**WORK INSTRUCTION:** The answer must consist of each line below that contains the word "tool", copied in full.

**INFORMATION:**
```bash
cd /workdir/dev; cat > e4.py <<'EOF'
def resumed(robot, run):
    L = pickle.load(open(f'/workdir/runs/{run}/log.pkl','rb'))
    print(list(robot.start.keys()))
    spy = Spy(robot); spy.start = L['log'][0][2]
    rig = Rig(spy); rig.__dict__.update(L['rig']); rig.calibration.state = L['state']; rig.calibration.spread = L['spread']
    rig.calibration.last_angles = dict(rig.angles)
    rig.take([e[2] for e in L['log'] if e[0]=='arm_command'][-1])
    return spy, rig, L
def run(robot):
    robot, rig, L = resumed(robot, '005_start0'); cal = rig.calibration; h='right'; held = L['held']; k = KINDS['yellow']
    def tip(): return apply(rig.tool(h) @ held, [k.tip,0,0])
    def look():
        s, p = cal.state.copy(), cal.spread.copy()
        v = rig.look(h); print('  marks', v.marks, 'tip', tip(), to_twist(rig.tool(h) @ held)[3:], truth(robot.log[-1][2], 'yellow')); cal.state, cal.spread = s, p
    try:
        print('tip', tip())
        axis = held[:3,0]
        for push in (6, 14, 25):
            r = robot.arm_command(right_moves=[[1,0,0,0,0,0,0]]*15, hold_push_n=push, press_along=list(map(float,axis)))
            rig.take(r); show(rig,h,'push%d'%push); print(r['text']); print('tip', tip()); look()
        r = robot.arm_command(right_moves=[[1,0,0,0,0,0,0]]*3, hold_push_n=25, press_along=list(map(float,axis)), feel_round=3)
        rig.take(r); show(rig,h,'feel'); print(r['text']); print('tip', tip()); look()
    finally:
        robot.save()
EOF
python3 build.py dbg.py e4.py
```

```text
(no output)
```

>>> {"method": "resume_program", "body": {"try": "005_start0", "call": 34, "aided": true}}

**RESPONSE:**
    def tip(): return apply(rig.tool(h) @ held, [k.tip,0,0])
        v = rig.look(h); print('  marks', v.marks, 'tip', tip(), to_twist(rig.tool(h) @ held)[3:], truth(robot.log[-1][2], 'yellow')); cal.state, cal.spread = s, p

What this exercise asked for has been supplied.